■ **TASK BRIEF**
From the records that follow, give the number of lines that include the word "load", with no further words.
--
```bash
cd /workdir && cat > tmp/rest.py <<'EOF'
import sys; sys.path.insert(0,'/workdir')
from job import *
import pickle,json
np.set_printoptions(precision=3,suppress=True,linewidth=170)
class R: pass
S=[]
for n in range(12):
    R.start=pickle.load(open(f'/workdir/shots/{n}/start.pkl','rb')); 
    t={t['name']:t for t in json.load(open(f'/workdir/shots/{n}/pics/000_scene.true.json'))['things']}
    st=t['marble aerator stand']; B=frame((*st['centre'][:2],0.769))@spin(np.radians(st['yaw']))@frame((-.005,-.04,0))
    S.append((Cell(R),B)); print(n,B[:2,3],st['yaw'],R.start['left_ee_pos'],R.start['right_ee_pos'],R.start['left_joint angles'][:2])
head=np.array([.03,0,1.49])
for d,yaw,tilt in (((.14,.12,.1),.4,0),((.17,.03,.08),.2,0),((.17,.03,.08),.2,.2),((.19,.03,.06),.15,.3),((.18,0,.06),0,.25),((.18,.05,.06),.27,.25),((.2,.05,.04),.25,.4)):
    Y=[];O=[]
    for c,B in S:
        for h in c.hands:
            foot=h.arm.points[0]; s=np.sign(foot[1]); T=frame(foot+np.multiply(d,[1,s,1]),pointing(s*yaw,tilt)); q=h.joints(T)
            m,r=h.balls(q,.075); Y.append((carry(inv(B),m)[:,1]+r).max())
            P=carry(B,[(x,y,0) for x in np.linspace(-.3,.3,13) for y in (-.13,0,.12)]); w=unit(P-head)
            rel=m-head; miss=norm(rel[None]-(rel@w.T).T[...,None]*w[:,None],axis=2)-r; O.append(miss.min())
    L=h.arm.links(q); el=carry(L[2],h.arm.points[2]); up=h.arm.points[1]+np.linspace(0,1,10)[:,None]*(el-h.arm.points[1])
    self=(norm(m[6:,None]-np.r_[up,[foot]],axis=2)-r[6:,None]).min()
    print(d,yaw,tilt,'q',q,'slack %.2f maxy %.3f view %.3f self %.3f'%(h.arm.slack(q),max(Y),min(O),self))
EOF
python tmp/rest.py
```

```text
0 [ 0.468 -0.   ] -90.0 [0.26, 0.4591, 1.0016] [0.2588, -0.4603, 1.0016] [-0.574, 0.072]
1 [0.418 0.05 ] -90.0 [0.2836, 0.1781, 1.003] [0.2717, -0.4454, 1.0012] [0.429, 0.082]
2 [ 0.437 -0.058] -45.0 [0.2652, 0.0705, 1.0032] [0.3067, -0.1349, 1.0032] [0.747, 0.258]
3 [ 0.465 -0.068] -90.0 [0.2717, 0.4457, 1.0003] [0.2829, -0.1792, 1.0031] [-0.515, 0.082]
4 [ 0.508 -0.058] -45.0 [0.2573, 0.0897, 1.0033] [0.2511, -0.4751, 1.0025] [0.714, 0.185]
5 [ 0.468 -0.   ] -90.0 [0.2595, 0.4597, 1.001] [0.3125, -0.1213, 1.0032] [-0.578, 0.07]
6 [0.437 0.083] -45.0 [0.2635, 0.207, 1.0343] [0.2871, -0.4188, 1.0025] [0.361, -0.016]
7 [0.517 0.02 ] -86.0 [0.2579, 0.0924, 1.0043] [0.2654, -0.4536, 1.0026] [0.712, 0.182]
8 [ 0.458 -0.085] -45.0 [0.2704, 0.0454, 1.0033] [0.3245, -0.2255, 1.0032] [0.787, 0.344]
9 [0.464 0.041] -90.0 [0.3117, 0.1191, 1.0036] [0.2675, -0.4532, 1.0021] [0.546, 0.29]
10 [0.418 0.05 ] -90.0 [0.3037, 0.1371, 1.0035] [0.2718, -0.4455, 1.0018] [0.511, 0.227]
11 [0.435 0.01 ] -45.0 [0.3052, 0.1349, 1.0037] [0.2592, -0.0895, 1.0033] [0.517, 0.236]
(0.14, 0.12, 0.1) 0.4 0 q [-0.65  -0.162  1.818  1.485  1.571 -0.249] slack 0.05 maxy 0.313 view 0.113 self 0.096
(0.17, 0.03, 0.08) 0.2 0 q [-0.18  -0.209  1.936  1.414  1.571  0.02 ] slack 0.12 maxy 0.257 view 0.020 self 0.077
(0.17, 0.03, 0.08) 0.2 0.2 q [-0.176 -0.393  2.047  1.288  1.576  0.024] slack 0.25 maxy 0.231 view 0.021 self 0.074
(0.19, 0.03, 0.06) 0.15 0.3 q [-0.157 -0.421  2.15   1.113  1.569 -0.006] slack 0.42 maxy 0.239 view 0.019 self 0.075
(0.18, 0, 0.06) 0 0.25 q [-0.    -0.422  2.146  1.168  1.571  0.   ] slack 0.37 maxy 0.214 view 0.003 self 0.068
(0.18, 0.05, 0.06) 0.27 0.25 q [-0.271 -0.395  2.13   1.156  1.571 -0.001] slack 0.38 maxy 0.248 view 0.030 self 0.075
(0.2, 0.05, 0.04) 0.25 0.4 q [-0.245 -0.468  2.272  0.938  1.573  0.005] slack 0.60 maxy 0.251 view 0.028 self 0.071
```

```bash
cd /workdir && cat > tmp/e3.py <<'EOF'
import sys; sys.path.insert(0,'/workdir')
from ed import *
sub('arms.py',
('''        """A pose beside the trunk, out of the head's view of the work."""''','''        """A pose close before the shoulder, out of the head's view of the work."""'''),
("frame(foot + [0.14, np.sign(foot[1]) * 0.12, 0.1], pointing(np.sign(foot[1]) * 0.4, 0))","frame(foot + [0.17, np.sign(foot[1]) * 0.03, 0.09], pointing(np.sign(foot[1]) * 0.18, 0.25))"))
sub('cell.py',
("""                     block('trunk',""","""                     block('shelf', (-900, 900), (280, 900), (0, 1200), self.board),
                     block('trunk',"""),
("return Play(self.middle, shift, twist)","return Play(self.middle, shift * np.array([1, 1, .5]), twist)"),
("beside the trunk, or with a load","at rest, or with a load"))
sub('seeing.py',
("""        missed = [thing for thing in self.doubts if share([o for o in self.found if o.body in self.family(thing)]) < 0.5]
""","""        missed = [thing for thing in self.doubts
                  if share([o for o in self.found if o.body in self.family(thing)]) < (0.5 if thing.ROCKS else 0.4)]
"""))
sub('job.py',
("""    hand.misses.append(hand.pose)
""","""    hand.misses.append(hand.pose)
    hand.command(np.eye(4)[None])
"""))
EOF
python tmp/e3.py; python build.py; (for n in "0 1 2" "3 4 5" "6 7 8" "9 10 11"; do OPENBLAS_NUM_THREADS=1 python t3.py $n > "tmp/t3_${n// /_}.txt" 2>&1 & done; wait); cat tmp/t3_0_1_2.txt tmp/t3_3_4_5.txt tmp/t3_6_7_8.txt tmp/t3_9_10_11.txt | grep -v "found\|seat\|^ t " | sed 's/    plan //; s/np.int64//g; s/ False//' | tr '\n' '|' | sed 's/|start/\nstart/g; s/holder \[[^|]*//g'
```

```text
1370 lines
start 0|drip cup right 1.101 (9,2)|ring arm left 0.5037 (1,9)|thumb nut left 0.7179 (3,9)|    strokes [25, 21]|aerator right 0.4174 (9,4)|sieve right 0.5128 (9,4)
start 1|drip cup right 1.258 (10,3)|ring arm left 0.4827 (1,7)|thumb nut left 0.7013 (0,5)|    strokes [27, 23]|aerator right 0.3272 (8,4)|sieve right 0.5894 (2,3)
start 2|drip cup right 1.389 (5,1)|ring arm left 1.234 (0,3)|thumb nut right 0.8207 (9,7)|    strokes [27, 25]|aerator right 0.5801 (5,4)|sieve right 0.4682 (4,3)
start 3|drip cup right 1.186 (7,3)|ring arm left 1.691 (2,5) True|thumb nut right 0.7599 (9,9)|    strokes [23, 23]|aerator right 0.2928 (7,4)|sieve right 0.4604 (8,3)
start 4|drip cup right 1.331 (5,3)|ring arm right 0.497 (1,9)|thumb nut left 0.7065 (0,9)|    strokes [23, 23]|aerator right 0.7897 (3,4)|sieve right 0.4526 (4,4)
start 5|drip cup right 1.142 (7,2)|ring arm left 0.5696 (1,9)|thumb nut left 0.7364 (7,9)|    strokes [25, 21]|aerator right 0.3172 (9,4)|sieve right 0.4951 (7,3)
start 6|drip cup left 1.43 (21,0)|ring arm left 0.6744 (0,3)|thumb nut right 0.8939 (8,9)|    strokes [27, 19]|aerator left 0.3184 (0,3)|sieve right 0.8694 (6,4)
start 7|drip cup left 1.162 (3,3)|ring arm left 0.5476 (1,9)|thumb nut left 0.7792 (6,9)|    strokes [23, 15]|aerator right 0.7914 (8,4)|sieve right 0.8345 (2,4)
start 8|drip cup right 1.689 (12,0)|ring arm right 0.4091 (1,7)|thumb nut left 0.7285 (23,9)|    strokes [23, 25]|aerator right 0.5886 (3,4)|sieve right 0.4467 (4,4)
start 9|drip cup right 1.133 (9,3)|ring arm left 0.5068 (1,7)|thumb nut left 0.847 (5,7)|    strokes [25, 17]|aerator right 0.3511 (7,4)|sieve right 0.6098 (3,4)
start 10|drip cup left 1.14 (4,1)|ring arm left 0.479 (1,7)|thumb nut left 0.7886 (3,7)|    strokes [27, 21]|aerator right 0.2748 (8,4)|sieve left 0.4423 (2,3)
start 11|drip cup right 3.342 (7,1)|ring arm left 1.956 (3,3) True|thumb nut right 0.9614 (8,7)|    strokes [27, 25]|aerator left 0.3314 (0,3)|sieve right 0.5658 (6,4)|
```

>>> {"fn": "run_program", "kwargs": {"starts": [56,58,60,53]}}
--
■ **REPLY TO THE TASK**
3